Multidamage Detection of Breathing Cracks in Plate-Like Bridges: Experimental and Numerical Study

Abstract

Bridges may develop breathing cracks under excessive overloading vehicles, while conventional beam models are ineffective in analyzing the effect of spatial distribution of these cracks. This study proposes a data-driven detection model with the consideration of spatial distribution of breathing cracks that can detect the multiple damage locations and degrees of breathing cracks in plate-like bridges. Firstly, a 2D vehicle–bridge interaction model containing breathing cracks is established, and the damage indicator, contact point displacement variation (CPDV), is calculated using vehicle acceleration data.
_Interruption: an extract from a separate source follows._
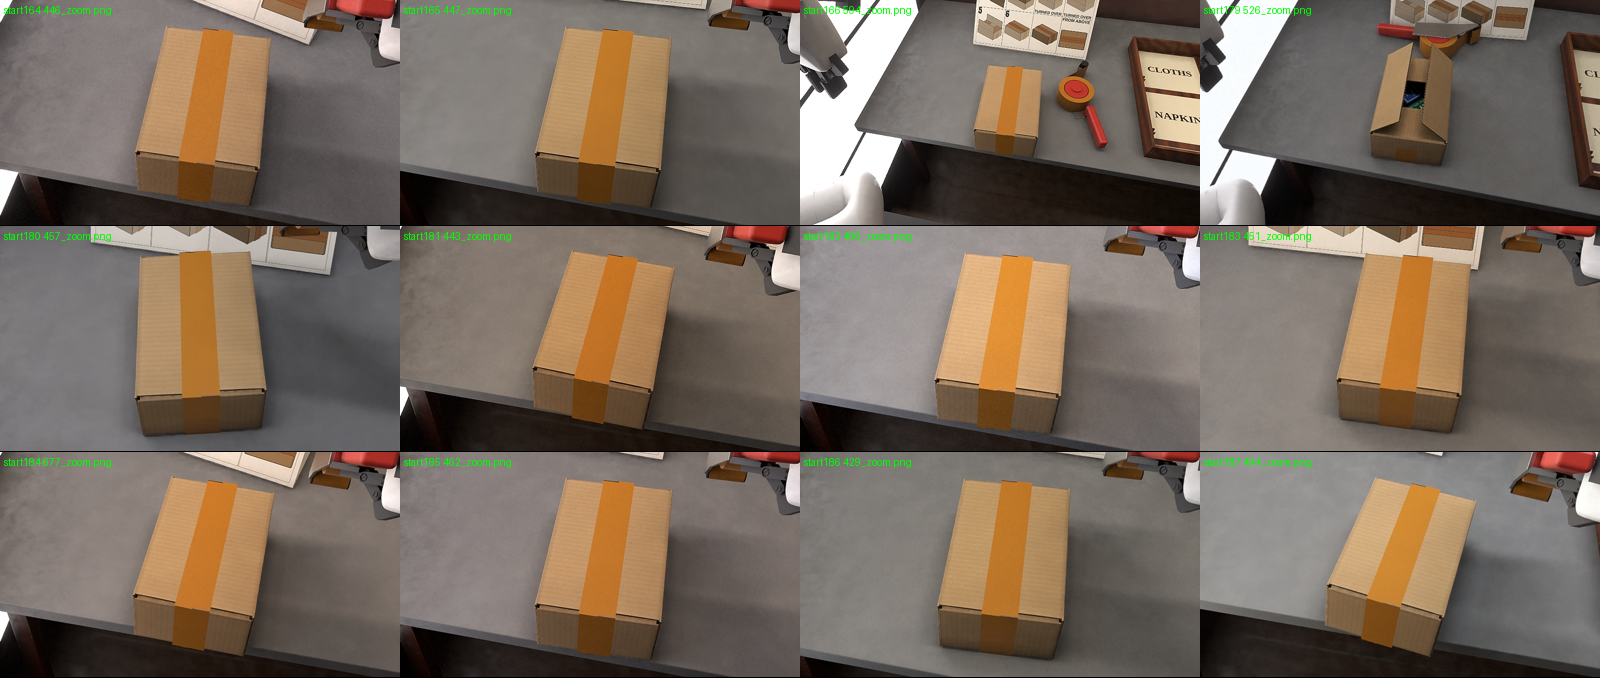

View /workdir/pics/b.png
Next, a dataset with CPDV as the input feature is generated using the finite element method to train the CatBoost-based damage prediction model, which considers the random distribution of single and multiple cracks, as well as the influence of different vehicle speeds. Finally, by calculating the CPDV related to the actual bridge and feeding it into the trained model, the location and degree of the damage can be predicted. The numerical simulation results demonstrate that this approach can accurately detect complex crack information under various vehicle speeds and exhibits robustness against road roughness. A laboratory experiment further confirms the effectiveness, applicability, and feasibility of this method to multiple damage locations and degree of breathing cracks.